Economic Update: The end of quantitative easing troubles markets

 

The last quarter, and more particularly, the last month has seen a fairly negative bias across most Australian and international equity markets. Commodity prices fell slightly and gold has continued to plummet. The Australian dollar has also been decreasing, posting losses against all the major currencies. But economically, this might not be such a bad thing.

Interest rates are being closely watched after the Reserve Bank decided to hold cash rates at 2.75% in June. RBA Governor, Glenn Stevens explained that the mining downturn has driven a significant depreciation of the Aussie dollar over the past three months. This depreciation has increased the attractiveness of local exports and provided support to our otherwise challenged economy.

In international debt markets, the Federal Reserve in the USA rescinded its indefinite support of fixed income markets causing global corporate bonds to fall 2.36% and emerging market debt to plunge over 4% for the month.

Australian equities followed the global markets down in June, with the ASX 300 falling 2.4% for the month. Small caps were the worst performers falling by 7.15%. Information Technology and Materials sectors were the worst affected, falling 6.96% and 10.26% respectively in the month of June. The materials sector has been significantly impacted by the rapid fall in the price of gold by 22.71% over the last 12 months. This and the follow-on effects have driven some gold stocks down over 50%.

As is often the case during a downturn, the defensive healthcare sector outperformed the market, rallying by 1.33%. Property also stayed fairly strong against other industries, with Australian REITs only declining 1.02% in June.

In international equities, the Fed’s announcement that they will wind back quantitative easing sooner than previously expected unbalanced markets.
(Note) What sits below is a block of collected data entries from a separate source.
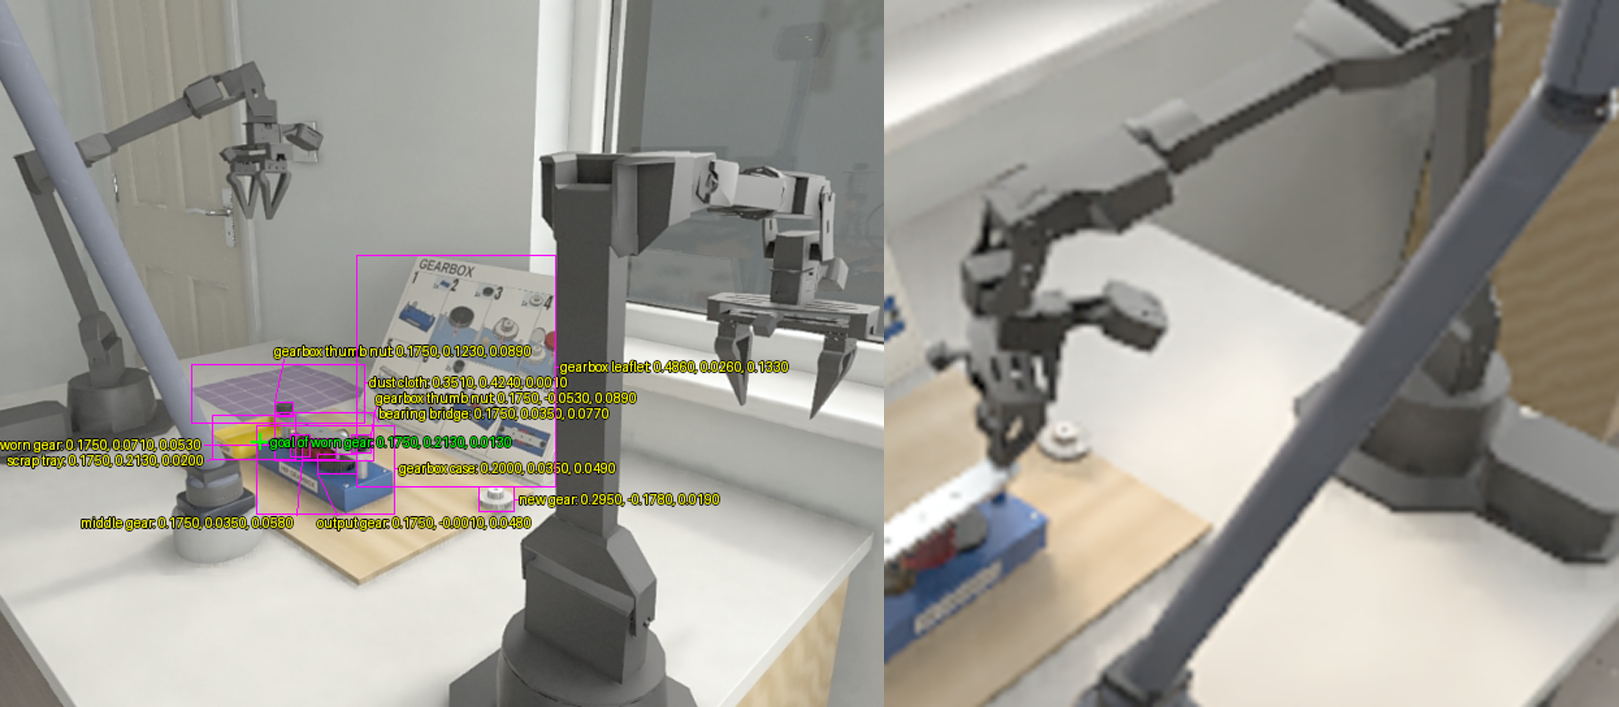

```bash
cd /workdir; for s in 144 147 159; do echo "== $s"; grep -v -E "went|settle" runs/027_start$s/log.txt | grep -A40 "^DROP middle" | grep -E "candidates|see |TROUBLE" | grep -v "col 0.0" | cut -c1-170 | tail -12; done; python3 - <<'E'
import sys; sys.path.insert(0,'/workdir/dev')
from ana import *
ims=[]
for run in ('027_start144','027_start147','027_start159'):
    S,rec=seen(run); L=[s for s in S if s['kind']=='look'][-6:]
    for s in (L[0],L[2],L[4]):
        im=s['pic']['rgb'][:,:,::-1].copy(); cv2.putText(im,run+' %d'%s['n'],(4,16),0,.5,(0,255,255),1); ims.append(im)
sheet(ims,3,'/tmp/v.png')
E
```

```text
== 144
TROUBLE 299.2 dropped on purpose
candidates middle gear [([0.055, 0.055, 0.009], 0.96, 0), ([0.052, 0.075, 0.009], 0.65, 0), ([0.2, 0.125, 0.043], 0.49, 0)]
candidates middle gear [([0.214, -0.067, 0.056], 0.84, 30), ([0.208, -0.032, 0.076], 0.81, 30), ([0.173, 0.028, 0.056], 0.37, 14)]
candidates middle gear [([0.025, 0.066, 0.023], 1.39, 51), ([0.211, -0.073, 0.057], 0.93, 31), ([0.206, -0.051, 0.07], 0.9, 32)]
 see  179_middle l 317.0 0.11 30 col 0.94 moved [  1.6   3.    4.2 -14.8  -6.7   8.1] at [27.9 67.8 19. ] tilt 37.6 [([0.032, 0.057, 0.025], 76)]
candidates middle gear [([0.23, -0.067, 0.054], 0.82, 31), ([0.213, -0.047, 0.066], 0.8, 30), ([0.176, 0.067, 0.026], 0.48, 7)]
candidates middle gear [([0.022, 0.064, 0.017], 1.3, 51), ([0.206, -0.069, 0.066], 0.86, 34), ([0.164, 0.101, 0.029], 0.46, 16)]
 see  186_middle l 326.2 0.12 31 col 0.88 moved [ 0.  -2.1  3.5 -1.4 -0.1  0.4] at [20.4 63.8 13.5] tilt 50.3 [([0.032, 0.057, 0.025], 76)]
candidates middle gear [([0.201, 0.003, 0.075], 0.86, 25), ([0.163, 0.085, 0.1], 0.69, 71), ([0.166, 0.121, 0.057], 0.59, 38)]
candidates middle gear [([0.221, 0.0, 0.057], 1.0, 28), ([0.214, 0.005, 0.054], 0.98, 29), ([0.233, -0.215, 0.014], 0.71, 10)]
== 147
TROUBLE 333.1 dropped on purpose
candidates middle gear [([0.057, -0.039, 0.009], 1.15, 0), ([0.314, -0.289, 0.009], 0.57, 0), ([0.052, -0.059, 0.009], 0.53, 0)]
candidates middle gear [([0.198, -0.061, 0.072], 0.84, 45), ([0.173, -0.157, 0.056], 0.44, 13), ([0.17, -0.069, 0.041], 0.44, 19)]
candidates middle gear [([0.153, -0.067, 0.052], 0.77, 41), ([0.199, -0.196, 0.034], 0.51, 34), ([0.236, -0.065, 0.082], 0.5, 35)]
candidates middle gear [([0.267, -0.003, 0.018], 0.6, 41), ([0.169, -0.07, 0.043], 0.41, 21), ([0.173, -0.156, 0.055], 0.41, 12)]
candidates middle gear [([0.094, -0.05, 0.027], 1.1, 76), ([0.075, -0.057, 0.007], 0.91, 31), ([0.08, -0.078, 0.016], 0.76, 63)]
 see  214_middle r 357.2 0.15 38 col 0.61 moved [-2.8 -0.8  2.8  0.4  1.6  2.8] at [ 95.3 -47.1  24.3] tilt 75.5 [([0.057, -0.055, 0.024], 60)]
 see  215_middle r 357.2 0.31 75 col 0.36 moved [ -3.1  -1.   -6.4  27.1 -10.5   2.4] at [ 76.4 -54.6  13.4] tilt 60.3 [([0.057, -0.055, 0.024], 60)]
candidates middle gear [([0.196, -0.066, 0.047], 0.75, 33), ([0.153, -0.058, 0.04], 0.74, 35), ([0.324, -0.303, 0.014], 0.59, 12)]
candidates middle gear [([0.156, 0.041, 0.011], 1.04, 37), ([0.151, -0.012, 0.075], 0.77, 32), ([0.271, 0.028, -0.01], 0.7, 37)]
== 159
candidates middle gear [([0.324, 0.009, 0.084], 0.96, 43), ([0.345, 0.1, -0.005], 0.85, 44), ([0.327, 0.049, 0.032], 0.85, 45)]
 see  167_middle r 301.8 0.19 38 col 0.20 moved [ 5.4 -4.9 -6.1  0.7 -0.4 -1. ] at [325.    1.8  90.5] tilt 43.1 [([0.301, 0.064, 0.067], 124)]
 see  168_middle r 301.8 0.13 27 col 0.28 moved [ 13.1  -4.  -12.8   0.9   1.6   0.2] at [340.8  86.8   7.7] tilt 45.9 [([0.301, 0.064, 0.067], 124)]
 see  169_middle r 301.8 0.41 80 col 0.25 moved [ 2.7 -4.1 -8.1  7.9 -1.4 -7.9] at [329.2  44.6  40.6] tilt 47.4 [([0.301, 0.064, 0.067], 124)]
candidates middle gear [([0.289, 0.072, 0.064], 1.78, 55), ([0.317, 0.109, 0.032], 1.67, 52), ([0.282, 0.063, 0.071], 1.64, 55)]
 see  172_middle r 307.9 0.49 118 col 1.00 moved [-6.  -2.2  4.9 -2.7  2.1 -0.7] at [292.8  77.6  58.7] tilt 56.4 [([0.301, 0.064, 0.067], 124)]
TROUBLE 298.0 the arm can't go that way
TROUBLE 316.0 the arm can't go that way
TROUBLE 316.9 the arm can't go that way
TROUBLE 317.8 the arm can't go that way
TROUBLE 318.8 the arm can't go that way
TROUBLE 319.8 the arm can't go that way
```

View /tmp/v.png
Global equities subsequently declined by 2.43% during the last month of the June quarter. Losses in China continued from previous months, with the MSCI China index slipping 7.07% in June, and the HSBC Manufacturing PMI falling to 49.2 which is seen as a slight contraction of the Chinese economy. (A number above 50 signifies expansion, below 50 signifies contraction).

Over the coming three months we are looking for three slow but realistic shifts in the market,

  • We expect the USA will continue down the forewarned path of reducing its quantitative easing, bringing to fruition something the market already expects. This could cause some market instability around announcements.
  • We see the continued weakness in commodity prices and Asian markets driving a gradual and painful weakness across the mining economy in Australia and a continued flow through to other sectors.
  • And the conclusion of the Federal Election period should bring the end of the inactivity that results from political uncertainty.